If we took this outcome as unchanged under a PR system (yes, I know, but it's all we can do) - the outcome there is just as difficult to defend!

E63eeeeee...

4,144 posts

52 months

Sway said:
JNW1 said:
Who have been rewarded with over 70 seats in the House of Commons compared to just 4 for Reform. The Greens have the same number of seats as Reform having attracted less than half the number of votes.

And according to the BBC website Labour polled just under 34% of the vote nationally but now holds 64% of the seats in the HoC - can't remember an election in my lifetime where a party's gained an overall majority with such a small proportion of the vote, never mind one on the scale Labour's secured!
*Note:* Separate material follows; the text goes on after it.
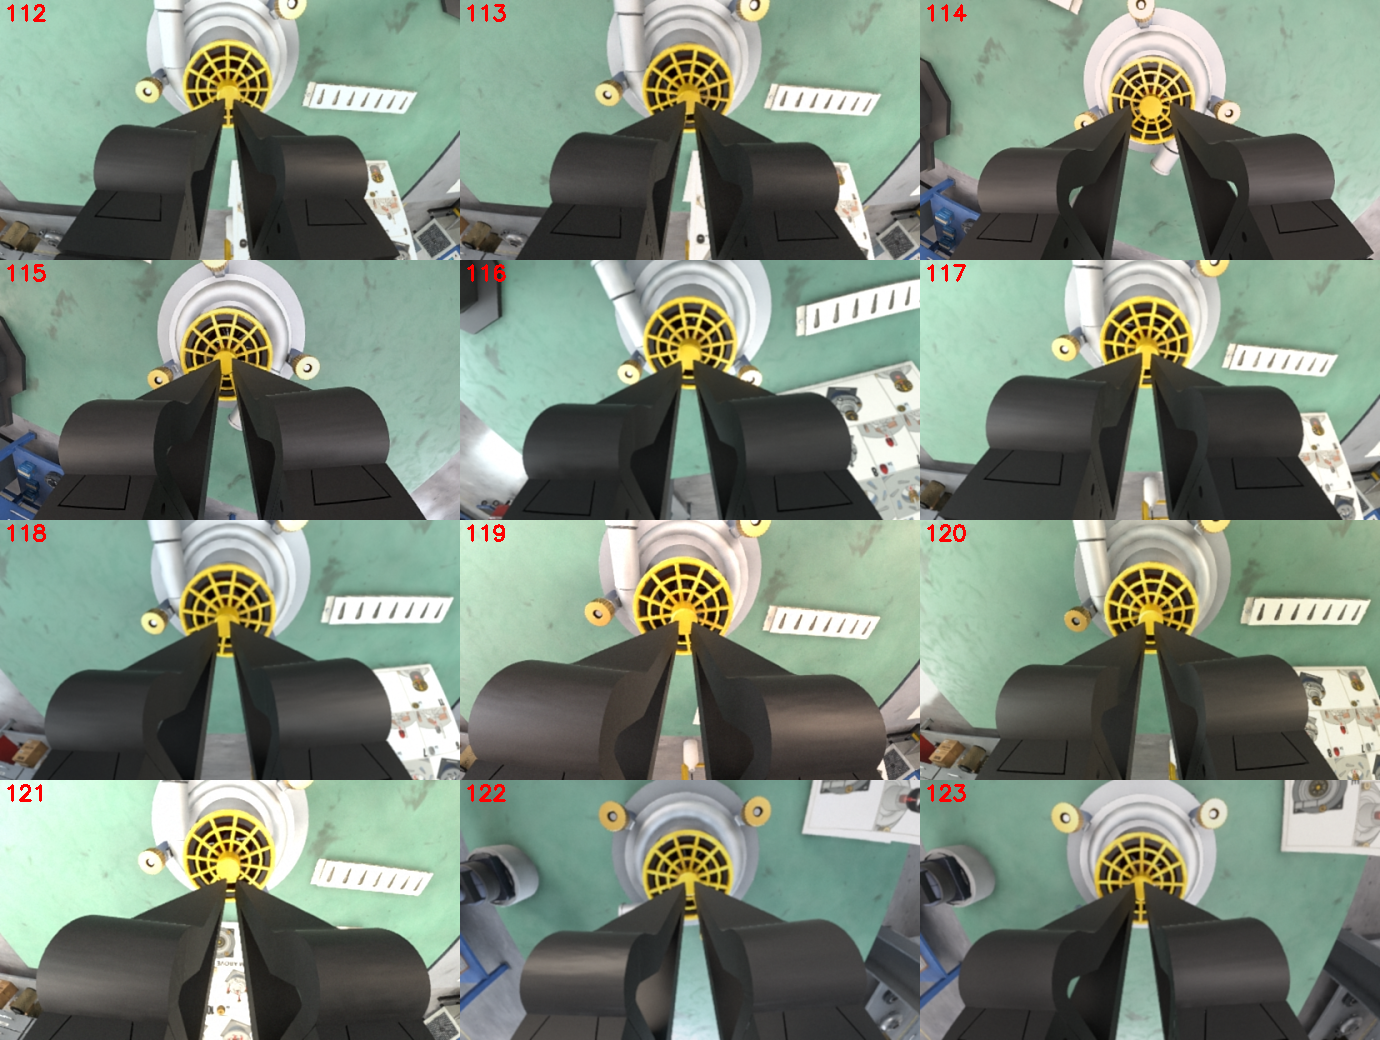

I fully understand the mechanics of how all this has come about but (IMHO) these results make our current electoral system very difficult to defend....
If we took this outcome as unchanged under a PR system (yes, I know, but it's all we can do) - the outcome there is just as difficult to defend!
That's a nonsense argument against a fairer system that's used across most of the civilised world. It's not all we can do either. If you've not already read the Ashcroft post-poll poll linked a few times earlier you should and see how many people would have voted differently under PR, never mind the difference it would make to turnout if more people's votes actually counted.

Master Bean

3,767 posts

123 months

What are the 2 seats not declared yet?